Transmitter audio setup is pretty much the same as would be used on an FM station, with limiting, 75 microsecond pre-emphasis and an audio cutoff at 15 khz. It has none of the special processing that's typically used with AM stereo, such as matrix processing or single channel limiting; instead I reduce the L-R drive level after the processing, relative to L+R.
For the following demos it's probably best to use a good quality speakers, or at least a system your ears are familiar with, to judge the relative sound quality of what you're about to hear. The audio was recorded with a Zoom H2 microphone to 44/16 wav with level control off, connected directly to the tuner's output.

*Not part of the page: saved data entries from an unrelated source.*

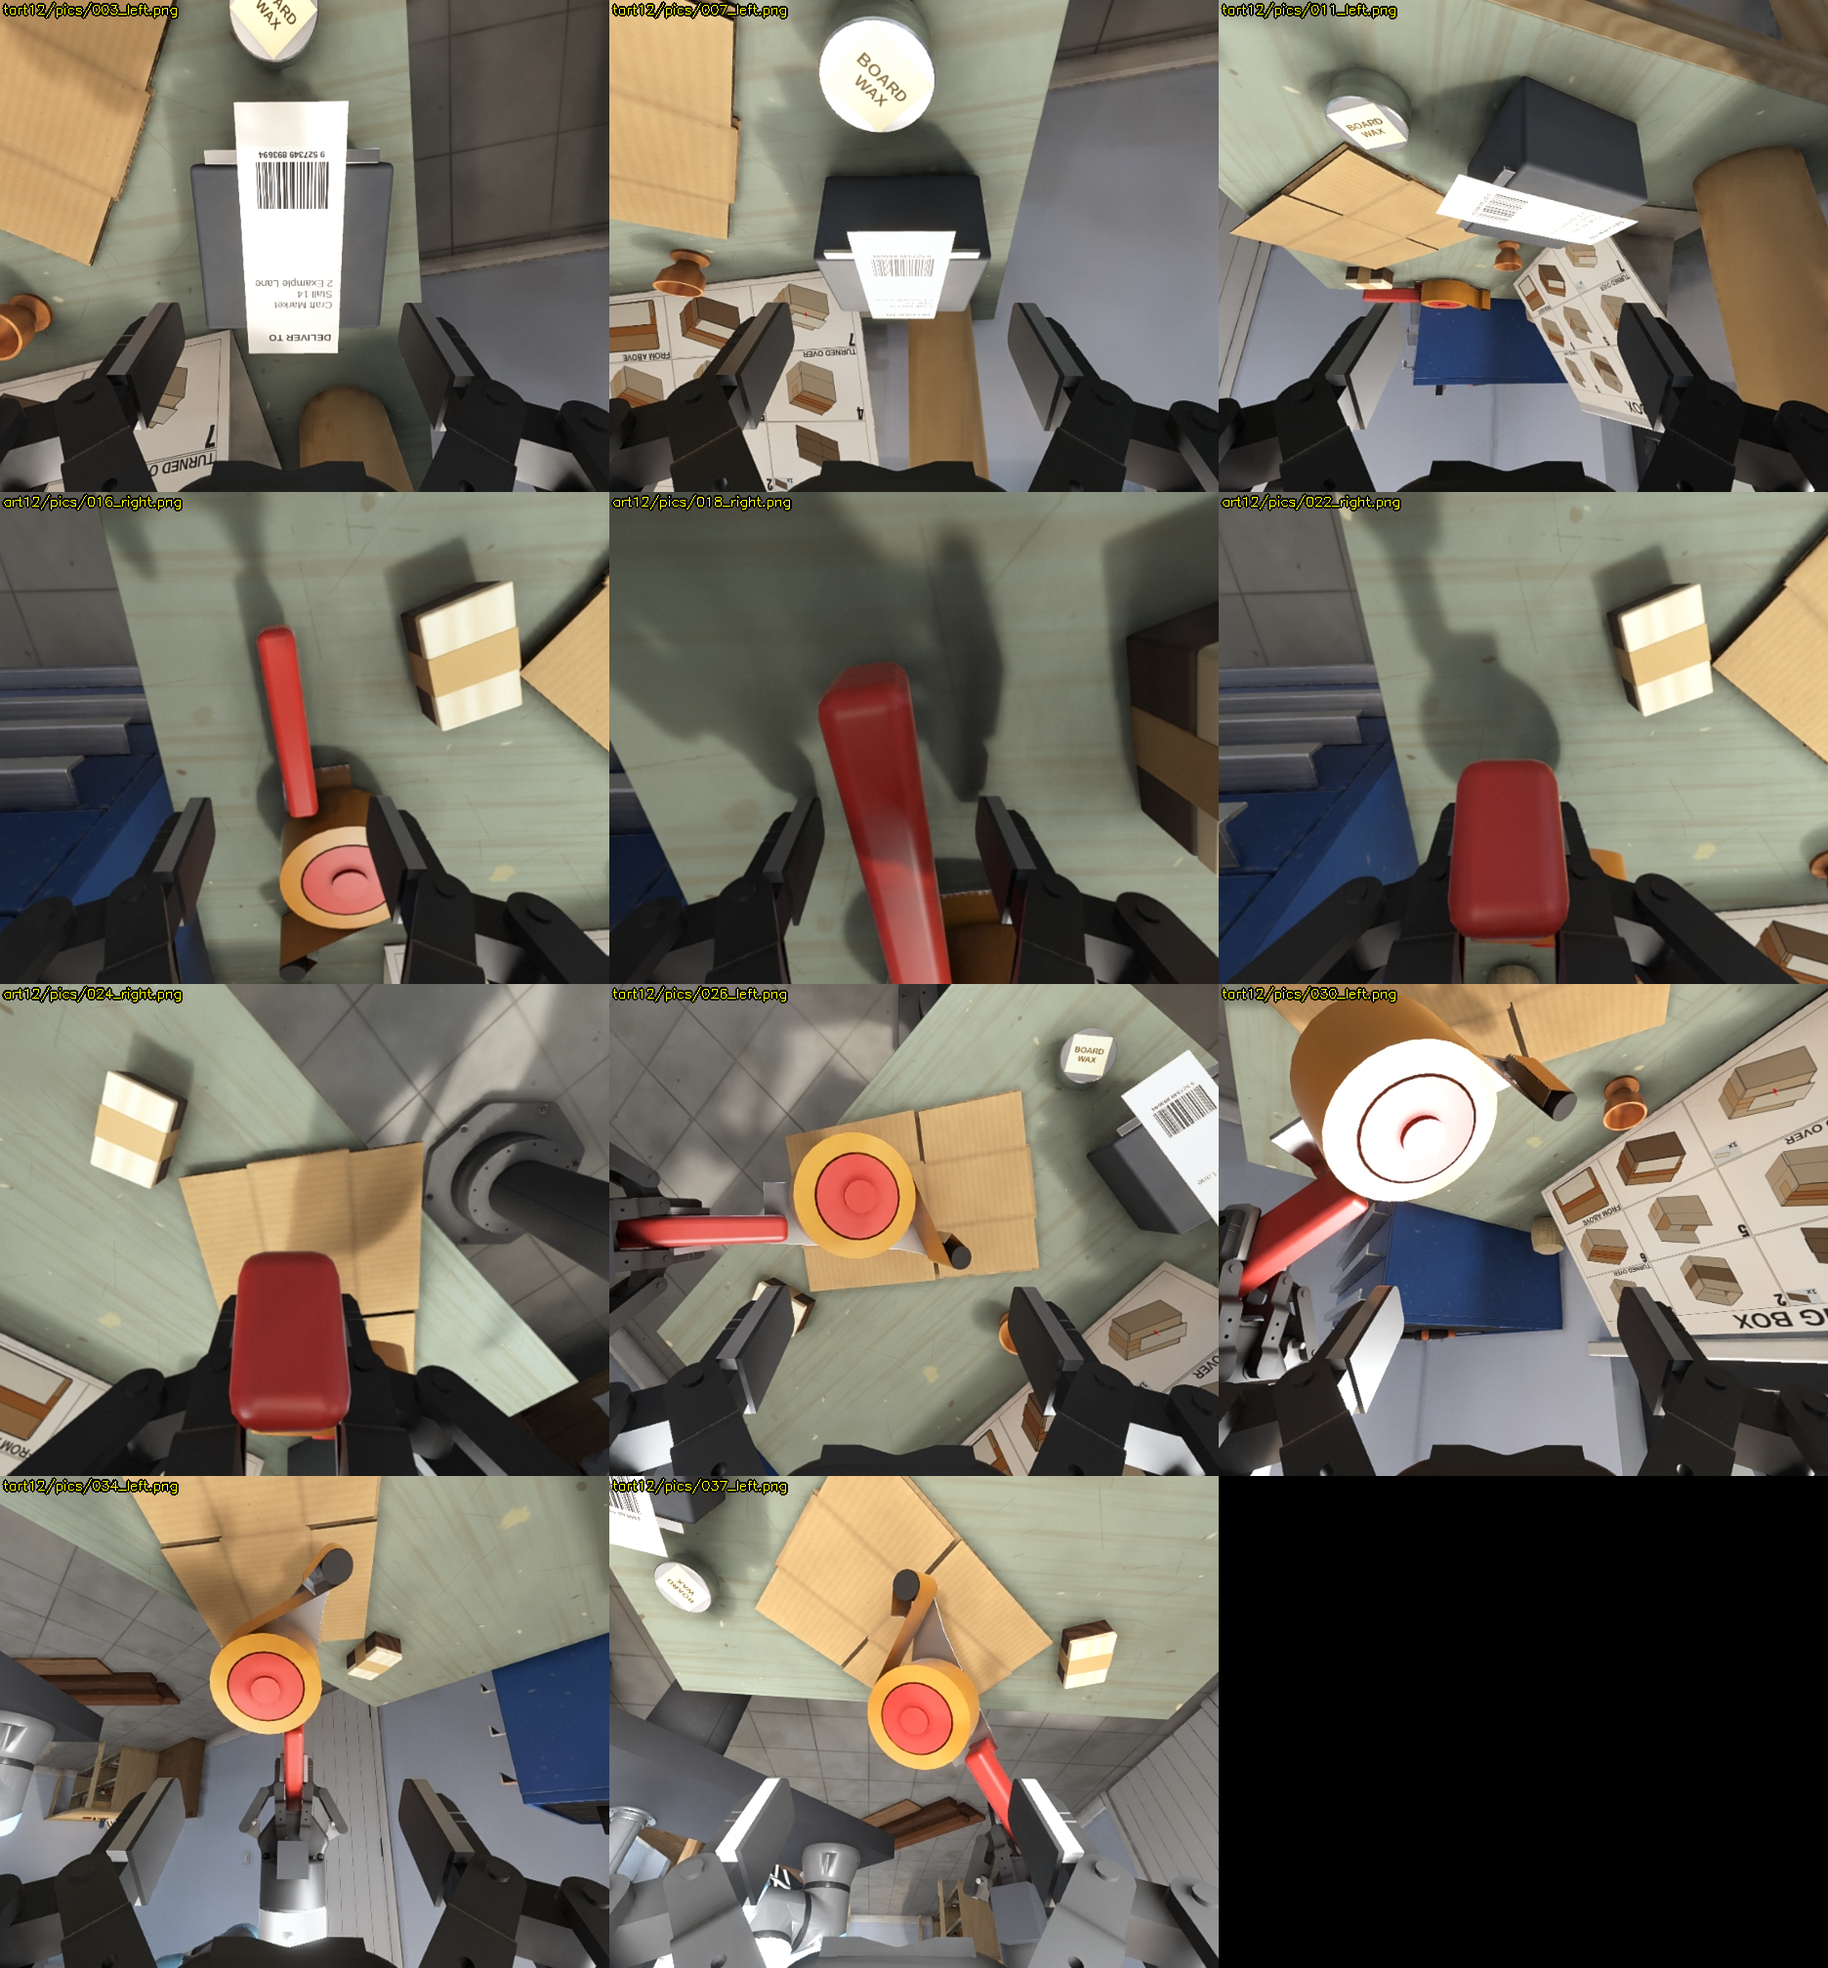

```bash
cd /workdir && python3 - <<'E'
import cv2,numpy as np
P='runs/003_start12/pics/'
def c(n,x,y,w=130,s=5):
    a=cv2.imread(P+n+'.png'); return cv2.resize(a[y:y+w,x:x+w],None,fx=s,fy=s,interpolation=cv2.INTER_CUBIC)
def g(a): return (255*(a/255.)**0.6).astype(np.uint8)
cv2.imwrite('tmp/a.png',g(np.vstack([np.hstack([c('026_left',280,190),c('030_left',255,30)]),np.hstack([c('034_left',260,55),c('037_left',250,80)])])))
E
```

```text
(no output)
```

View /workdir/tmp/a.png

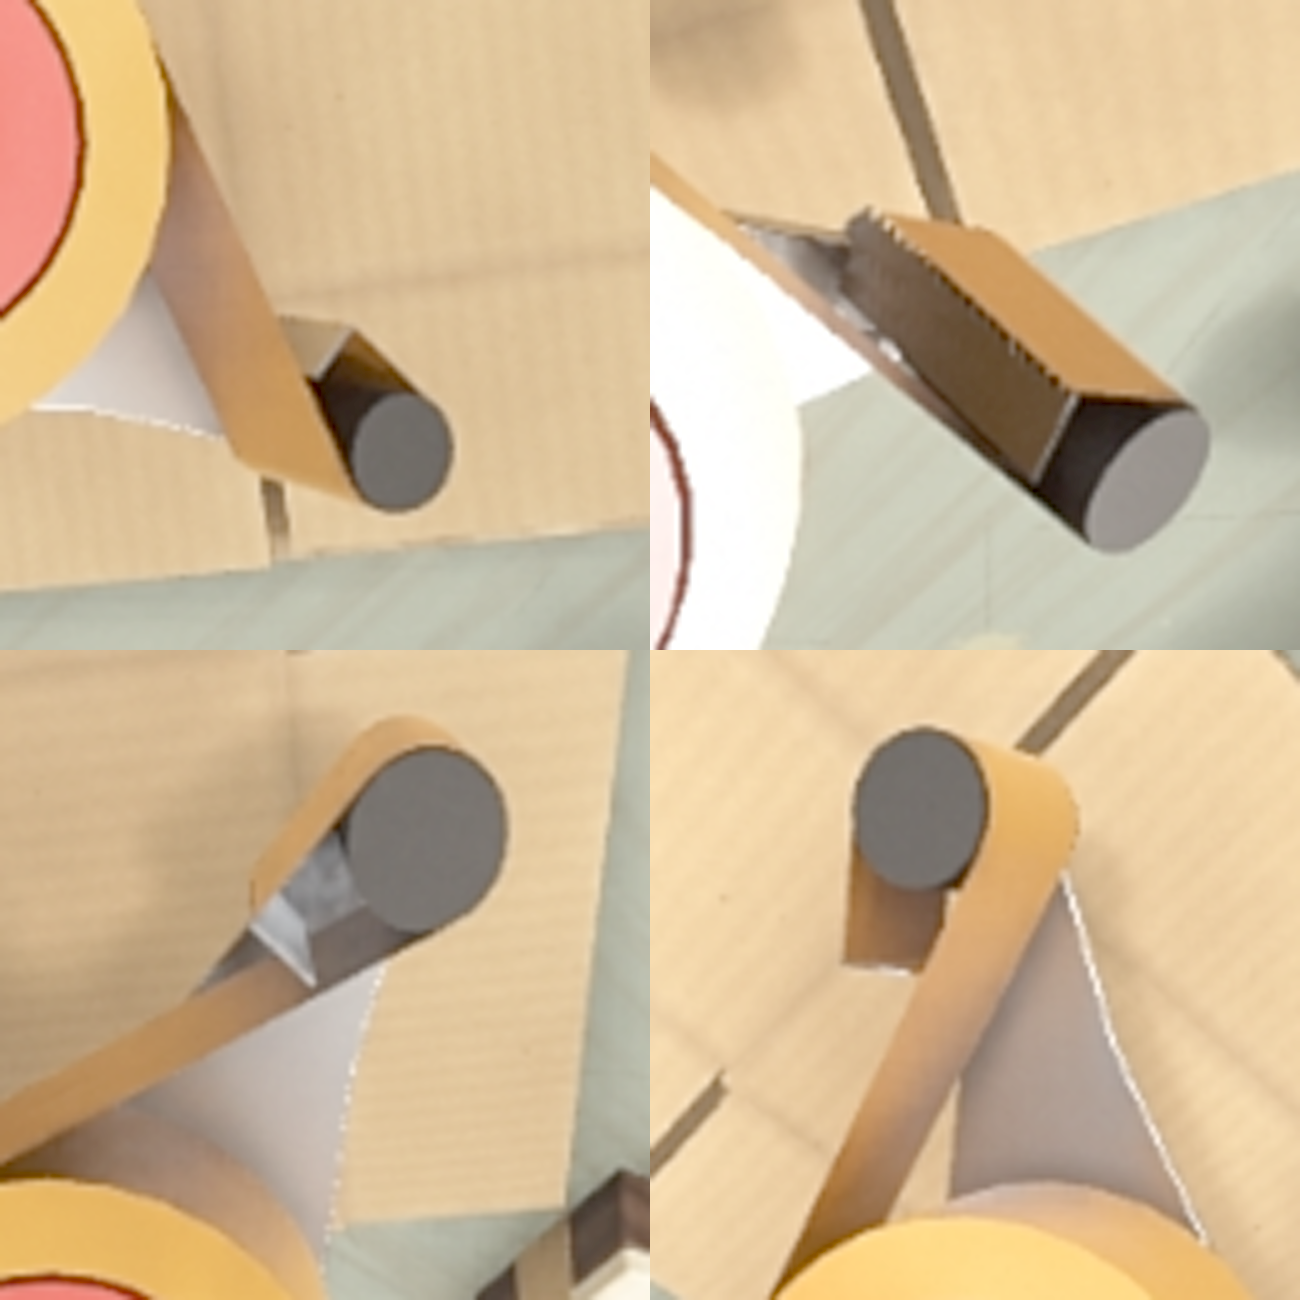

Below is a spectrum display from this vintage 1986 Realistic tuner, playing a short song segment with guitar and vocals. The response gets close to 10 khz, and is pretty much gone by 12 khz, in a smooth roll-off, so it doesn't sound so bad. As you listen to the files you may note that the Realistic favors the midrange, which might be due to a combination of the transmitter's pre-emphasis with the receiver's high frequency roll-off. In the mid-1980s, pre-emphasis wasn't standardized, so receivers didn't have to be designed for treble-boosted audio.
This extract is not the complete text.